Here are some quick impressions, based on the oral argument, about what the Court is likely to do and likely not to do:

(1) There will be no sweeping 5-vote declaration of a fundamental right to marry for same-sex couples, and no five-vote majority to declare the exclusion of gay couples unconstitutional on Equal Protection grounds. There may be four Justices willing to say so, but Justice Kennedy is just not there yet. It’s clearer now than it was even yesterday that he thinks there’s a big difference between criminalizing private sexual conduct and promoting same-sex unions to equal status in marriage. The quest for a nationwide right to same-sex marriage, begun when this litigation was filed over the strong objections of gay-rights groups in 2009, is not likely to end successfully in this case.

(2) There will probably be no “California only” answer from five justices, striking down Prop 8 alone. Justice Kennedy dismissed that possibility as “odd.” Chief Justice Roberts was disdainful. The “Dear Justice Kennedy” opinion of the Ninth Circuit had no supporters today.
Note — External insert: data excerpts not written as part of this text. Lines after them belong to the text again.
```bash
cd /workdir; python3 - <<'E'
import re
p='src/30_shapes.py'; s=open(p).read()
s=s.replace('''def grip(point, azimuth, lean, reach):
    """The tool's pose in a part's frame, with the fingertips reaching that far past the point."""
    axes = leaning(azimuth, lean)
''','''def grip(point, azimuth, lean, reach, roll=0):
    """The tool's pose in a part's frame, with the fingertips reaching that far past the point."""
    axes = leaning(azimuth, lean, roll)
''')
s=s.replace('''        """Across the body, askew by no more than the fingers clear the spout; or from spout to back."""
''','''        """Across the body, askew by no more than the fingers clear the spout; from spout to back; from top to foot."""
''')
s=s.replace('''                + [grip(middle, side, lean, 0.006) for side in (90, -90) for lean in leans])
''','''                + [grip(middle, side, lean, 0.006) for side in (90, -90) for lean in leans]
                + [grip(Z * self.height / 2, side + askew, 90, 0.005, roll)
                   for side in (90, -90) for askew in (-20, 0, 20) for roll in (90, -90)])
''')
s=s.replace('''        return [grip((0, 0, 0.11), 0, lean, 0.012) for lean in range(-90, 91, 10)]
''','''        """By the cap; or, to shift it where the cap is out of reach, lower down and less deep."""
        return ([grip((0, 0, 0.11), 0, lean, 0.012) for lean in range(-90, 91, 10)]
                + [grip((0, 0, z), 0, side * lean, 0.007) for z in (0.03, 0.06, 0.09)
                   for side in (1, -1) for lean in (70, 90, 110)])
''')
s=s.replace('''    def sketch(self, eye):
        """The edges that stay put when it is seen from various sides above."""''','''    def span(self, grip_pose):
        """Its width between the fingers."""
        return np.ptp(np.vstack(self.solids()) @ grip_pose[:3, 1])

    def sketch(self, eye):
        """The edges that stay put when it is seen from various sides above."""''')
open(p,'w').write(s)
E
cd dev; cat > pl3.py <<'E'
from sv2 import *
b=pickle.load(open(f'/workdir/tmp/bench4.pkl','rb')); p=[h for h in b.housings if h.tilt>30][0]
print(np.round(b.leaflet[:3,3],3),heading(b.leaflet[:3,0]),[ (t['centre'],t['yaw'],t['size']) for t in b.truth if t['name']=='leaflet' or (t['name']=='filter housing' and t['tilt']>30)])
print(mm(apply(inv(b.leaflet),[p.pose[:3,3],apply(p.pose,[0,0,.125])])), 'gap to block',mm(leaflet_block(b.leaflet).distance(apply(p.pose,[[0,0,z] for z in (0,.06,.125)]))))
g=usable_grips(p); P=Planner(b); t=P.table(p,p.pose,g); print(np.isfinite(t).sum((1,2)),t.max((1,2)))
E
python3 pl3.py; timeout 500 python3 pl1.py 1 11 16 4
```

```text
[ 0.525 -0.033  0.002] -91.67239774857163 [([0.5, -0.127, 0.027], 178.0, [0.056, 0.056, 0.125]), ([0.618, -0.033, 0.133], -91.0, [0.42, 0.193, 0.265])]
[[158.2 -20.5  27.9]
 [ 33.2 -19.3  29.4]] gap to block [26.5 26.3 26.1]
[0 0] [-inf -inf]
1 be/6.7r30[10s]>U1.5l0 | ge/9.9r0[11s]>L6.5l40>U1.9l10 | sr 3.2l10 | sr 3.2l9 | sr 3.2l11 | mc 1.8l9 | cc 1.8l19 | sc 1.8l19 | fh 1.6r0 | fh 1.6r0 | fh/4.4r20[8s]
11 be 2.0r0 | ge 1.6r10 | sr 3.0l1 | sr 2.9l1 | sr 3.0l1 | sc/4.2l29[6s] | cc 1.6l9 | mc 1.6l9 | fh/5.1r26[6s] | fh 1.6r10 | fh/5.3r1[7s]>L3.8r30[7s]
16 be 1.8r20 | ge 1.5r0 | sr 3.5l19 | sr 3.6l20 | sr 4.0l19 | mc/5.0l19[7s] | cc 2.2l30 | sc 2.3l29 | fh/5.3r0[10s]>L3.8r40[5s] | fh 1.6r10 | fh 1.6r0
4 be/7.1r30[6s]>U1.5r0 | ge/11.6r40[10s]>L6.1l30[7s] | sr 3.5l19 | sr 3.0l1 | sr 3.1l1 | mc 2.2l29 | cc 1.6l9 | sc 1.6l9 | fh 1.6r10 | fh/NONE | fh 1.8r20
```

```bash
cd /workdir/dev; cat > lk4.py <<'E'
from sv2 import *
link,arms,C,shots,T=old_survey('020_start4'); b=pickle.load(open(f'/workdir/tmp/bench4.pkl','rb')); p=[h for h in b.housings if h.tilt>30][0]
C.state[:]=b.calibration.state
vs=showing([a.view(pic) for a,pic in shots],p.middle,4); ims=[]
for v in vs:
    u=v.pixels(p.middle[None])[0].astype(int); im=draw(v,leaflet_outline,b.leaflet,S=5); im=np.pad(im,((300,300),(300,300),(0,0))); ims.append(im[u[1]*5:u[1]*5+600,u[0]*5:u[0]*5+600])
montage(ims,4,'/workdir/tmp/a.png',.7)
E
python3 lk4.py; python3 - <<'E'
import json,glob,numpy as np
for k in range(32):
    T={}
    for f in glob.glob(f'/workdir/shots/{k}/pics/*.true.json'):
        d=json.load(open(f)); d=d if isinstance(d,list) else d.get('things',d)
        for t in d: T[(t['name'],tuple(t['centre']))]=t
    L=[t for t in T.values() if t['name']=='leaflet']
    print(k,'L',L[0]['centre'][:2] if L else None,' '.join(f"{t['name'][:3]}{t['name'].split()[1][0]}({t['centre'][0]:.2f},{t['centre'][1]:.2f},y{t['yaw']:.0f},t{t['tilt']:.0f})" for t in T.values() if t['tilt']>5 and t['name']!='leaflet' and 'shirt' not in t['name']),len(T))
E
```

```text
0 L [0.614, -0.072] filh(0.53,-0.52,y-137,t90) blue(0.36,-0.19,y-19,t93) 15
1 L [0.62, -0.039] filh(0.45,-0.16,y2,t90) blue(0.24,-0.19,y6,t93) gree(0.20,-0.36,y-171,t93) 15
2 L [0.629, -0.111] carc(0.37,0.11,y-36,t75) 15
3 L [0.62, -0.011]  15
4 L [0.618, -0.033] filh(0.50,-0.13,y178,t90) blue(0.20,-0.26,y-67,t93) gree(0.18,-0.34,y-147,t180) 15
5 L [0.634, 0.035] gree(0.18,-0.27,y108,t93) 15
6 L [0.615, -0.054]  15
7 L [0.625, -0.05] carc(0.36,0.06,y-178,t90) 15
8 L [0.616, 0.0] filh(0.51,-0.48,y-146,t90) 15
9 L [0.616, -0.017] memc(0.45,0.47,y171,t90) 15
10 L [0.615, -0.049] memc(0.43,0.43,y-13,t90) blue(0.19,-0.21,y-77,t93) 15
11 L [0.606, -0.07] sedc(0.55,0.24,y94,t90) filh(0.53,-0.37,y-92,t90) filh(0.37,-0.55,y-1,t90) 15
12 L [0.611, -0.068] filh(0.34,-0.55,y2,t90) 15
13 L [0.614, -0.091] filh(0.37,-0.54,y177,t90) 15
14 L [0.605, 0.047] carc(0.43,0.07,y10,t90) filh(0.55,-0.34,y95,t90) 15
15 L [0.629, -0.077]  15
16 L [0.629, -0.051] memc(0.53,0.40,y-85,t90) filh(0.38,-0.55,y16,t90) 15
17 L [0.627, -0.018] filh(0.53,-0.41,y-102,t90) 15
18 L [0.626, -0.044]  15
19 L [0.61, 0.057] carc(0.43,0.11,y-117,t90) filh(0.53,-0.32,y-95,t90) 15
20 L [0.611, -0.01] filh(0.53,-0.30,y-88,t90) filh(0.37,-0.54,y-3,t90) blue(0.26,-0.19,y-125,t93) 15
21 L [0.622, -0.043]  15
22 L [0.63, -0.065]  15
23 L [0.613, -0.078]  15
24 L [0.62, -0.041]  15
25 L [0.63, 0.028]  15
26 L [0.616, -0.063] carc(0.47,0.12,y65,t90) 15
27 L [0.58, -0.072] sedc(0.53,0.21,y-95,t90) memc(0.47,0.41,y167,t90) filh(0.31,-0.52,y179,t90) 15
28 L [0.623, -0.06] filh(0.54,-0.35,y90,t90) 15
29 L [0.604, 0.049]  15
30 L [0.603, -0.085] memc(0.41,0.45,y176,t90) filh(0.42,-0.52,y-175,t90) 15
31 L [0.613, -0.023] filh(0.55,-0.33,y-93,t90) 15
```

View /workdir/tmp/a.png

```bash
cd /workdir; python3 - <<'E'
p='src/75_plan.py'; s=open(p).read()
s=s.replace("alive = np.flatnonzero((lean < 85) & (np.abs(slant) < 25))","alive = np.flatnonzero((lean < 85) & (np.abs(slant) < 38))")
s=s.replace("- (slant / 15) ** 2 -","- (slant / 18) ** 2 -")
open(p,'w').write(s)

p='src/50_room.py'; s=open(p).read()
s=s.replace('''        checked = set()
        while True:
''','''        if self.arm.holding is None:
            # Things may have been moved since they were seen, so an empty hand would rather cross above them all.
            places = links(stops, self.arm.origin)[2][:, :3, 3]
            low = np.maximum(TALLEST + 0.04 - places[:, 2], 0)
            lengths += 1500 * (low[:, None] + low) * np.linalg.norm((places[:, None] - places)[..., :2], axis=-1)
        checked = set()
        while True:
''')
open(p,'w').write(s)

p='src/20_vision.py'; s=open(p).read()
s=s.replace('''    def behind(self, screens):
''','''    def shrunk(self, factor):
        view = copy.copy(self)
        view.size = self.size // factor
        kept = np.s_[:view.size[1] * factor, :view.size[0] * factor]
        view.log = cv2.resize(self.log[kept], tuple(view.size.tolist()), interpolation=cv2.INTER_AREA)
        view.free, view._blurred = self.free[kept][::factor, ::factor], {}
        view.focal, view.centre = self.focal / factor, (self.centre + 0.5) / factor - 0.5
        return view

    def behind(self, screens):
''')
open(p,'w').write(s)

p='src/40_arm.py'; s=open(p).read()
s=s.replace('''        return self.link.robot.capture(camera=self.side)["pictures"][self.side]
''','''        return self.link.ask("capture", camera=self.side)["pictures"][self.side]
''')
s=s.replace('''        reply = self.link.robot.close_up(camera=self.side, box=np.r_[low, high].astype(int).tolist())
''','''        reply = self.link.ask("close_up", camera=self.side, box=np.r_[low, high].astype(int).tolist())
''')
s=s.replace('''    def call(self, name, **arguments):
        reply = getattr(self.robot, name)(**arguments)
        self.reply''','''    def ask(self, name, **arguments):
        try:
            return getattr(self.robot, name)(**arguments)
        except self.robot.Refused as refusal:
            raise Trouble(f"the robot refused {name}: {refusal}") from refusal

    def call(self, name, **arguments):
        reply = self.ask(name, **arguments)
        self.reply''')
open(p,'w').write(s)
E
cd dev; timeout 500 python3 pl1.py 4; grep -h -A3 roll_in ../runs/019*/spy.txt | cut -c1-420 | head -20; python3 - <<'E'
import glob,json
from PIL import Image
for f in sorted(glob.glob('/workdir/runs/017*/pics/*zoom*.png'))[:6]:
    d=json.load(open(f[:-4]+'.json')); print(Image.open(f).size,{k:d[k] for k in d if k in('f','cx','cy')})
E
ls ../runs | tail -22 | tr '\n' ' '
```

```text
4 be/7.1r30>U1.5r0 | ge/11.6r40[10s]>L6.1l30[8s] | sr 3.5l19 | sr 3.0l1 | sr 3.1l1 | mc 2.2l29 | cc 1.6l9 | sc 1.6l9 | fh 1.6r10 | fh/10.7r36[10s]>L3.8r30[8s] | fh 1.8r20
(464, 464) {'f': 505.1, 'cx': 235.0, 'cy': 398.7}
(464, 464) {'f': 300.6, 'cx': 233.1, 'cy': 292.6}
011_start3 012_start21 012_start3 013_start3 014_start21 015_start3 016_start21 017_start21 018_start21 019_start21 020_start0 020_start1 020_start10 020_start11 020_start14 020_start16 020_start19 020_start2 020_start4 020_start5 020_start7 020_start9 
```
(3) There’s even less chance that there will be a “nine-state” decision, striking down only the marriage laws of the states that grant civil unions to same-sex couples, but not the status of marriage. Even some of the more liberal Justices were skeptical, quite reasonably, that a state might be “punished” for giving same-sex couples full rights except for the title of marriage. The Solicitor General’s position that the Court could order a nine-state answer now and deal with the other states at a later date sounded like a constitutional theory that had not yet evolved.

(4) The best possible outcome for same-sex marriage advocates at this point is probably to have the Court dismiss the case on standing grounds, vacating the Ninth Circuit’s opinion, and leaving the District Court’s order in place. The Prop 8 proponents have never been able to show a particularized, personal injury from the recognition of same-sex marriage. And, despite what the California Supreme Court may have decided for state law purposes, ballot proponents do not stand fully in the shoes of the state in defending the law. If the people of California don’t like the fact that their Governor and Attorney General refuse to enforce their laws, they have a political remedy. Or they can adopt a procedure for having a stand-in appointed.  But that’s an internal state governance problem; it doesn’t create Article III standing.

Chief Justice Roberts seemed sympathetic to this line of reasoning – indeed, he prodded the reluctant lawyers on both sides to address it – as did several other Justices. But surprisingly, perhaps, Justice Kennedy was ambivalent: arguing at one point that the petitioners had standing by virtue of being the “official” defenders of the proposition, but arguing at another point that perhaps the Court should dismiss the case on jurisdictional grounds.

I could see a split decision, with three Justices willing to uphold Prop 8 on the merits (Scalia, Thomas, and Alito), at least four Justices (Roberts, Sotomayor, Kagan, and Breyer) and possibly six (add Kennedy and Ginsburg) voting to dismiss the case on some variant of jurisdictional grounds, and/or four willing to strike down Prop 8 on the merits if pushed to do so (Sotomayor, Kagan, Breyer, and Ginsburg). That means that we’ll most likely get a jurisdictional decision, with no clear win or loss for the ultimate cause, a vacated Ninth Circuit decision, and some large questions about the scope and effect of the District Court’s order. More litigation, and political struggle, to come.